Он долго молчал, потом, поборов себя, признался:
— Не любила ты меня. И мою любовь задушила.
— Как же не любила? Что ты такое говоришь, Федор? Была любовь. И Юлька от той любви родилась. Ты, может, кино насмотрелся и на себя примерил. Так кино на то и кино, в жизни любовь другая, словами про нее мало говорят. В жизни любовь — это доверие. Ты мне, как себе, доверяешь, а я тебе, и вместе мы, как один человек, одну жизнь живем.
— Нет, Стеша, доверие — оно доверие, а любовь — любовь.
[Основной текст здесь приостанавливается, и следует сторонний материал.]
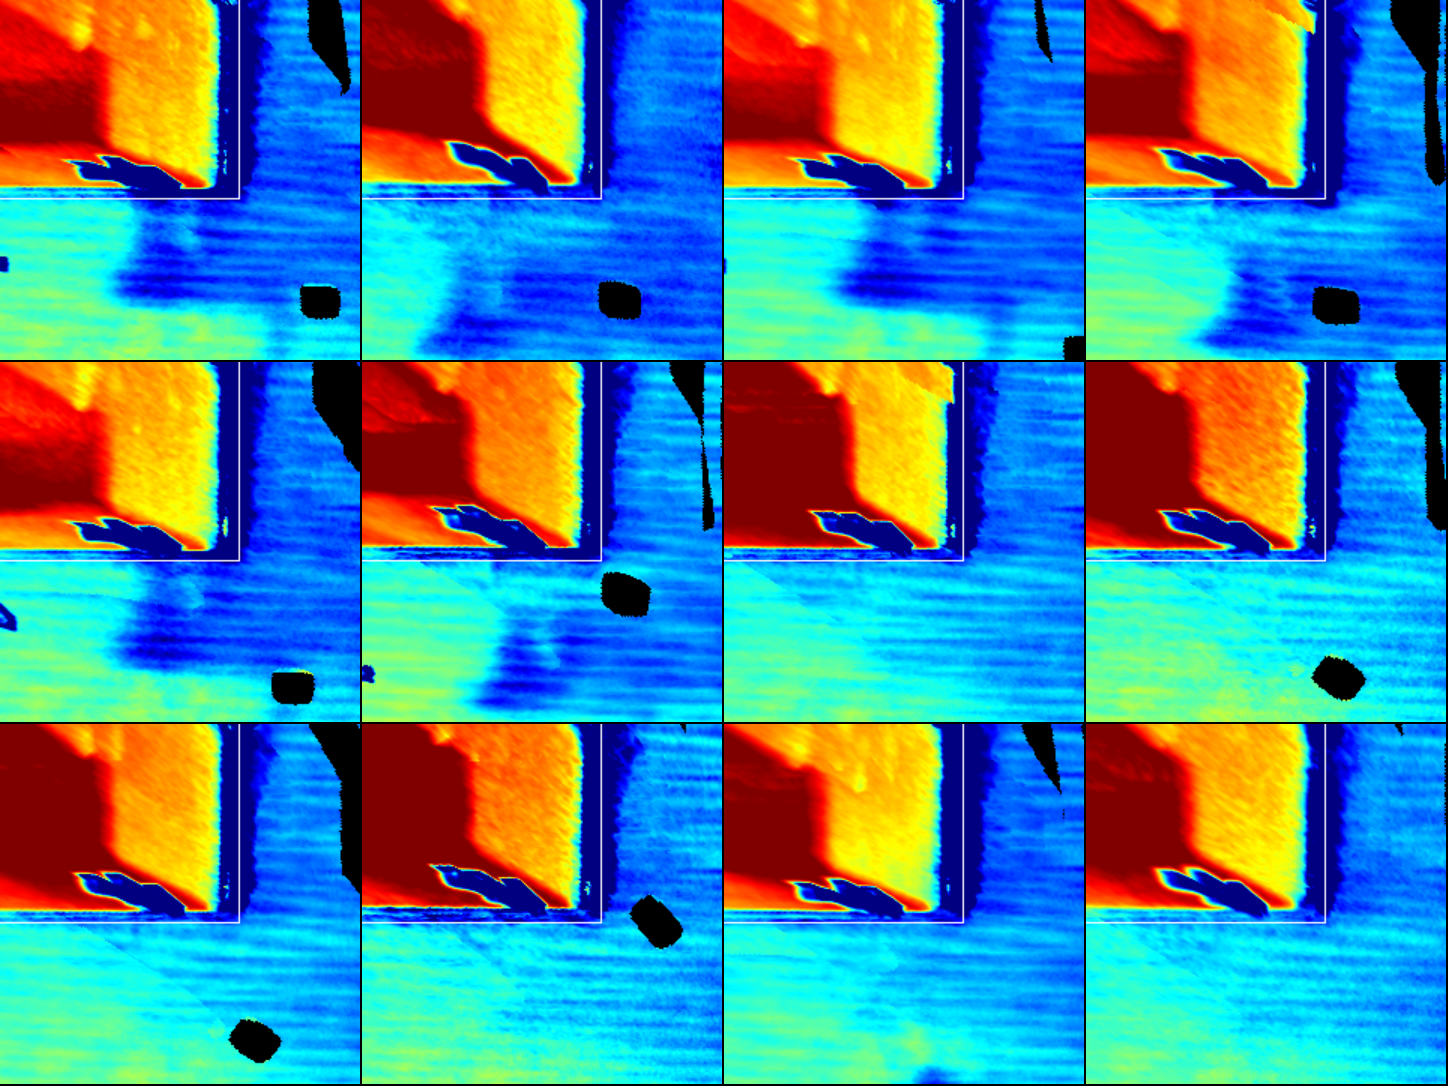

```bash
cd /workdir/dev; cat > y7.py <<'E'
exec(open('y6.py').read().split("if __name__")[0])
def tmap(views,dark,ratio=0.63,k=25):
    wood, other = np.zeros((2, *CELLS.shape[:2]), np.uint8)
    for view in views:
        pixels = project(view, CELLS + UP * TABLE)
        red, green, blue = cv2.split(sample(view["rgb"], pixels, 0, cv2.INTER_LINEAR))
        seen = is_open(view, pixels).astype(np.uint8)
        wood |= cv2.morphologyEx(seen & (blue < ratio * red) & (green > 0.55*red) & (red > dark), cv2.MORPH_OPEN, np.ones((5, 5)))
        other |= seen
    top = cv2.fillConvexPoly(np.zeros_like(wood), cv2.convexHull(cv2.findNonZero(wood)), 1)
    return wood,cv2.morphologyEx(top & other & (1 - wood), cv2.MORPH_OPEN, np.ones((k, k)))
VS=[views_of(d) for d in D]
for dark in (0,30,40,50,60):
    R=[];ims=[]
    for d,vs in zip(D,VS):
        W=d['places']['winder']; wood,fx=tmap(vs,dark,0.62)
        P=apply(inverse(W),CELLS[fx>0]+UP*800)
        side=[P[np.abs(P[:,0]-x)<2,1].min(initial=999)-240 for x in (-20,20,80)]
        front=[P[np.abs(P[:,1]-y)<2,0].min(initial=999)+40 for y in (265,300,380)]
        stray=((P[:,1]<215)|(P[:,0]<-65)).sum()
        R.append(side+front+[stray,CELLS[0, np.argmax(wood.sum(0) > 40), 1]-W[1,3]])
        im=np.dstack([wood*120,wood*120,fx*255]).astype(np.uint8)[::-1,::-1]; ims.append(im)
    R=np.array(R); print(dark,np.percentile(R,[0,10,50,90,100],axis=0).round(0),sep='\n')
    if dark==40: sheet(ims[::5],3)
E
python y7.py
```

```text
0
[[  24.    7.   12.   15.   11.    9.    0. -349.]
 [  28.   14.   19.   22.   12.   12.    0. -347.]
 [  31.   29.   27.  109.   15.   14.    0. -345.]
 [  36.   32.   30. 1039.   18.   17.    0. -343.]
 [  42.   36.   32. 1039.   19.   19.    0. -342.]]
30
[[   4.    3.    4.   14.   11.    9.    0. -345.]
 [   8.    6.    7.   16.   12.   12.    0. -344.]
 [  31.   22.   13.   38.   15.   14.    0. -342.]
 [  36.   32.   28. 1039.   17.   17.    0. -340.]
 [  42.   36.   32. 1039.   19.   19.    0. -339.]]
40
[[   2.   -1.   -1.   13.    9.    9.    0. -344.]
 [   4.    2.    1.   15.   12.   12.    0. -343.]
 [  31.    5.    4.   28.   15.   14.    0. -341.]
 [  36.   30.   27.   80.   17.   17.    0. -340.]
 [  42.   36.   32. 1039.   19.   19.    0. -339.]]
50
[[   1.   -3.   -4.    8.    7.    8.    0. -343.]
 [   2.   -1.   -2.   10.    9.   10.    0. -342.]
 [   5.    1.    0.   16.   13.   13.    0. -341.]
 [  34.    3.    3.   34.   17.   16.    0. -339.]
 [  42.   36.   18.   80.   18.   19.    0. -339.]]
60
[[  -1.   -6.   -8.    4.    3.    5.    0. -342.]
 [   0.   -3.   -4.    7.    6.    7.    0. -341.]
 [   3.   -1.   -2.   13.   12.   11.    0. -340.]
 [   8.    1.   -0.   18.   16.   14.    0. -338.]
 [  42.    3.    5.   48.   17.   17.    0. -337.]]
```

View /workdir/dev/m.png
— Господи, спьяну ты, что ли, все это несешь? Слушать стыдно. Как же мне любить-то тебя надо было?
— Любила бы, так сама бы знала.
Стефания глядела на Юльку и на этого ее нового мужа, присматривалась, прислушивалась, ждала случая поговорить с дочкой. С одной стороны, радостно, что дитя твое веселое, здоровое, щебечет, как птица на ветке, а с другой стороны, свою голову на чужую не пересадишь: легкая у Юльки голова, не думает о жизни серьезно. То одного любила, теперь другого… Уж если любовь, не беги за первого встречного замуж, а сиди и жди свою единственную любовь, не хватайся за каждого — любовь, любовь…
— Мама, а как Нина? Еще одного не родила?
Про Нину ей интересно! Нина уже троих родила и с четвертым не задержится. А ты, доченька, что ж свои лучшие годы упускаешь? Ответила, что думала, еле сдержала себя, чтобы слова грубого не сказать.
— У Нины семья как семья. Детей много. Мужем дорожит. В школе глупая была, троечница, а в жизни главную задачку на пятерку решила.
— Ой, мама! — Юлька прыснула. — Совсем не эта главная задачка. — Забежала со спины, обняла руками, как в кольцо взяла, и дрогнуло сердце у Стефании, будто трехлетняя Юлька вскарабкалась на табуретку и сзади, как бывало, повисла на спине: ручки беленькие, прохладные, с ямочками у локотков. Выросли ручки, а запах и ласковость все те же, младенческие.
— Давайте кормить вас буду, — сказала Стефания, освобождаясь от рук дочери. — С дороги ведь, голодные.
— Корми, корми! — заверещала Юлька и теми же руками, на глазах у матери, обняла мужа.
Стефания отвела глаза.
— Иди сюда, — позвала Юльку, — пойдем на кухню, поможешь.
На кухне учинила допрос:
— С этим-то хоть всю жизнь собралась жить?
— Всю. — В Юлькиных глазах светились искорки смеха.
— Любишь, что ли, его?
— Ага.
Стефания рассердилась:
— «Ага-ага», я тебя как мать, серьезно спрашиваю. Он-то как? Не разлюбит?
— Зачем?
— Затем, что другую полюбит. Ты ж разлюбила одного, а теперь и тебя тем же концом.
— Не разлюбит. Не дам я ему встретить другую.
Стефания подозрительно глянула на дочь.
— Легкая ты: и на язык, и на жизнь.
— Какая есть, — вдруг рассердилась Юлька, — а только так жить, как ты свою жизнь прожила, не хочу.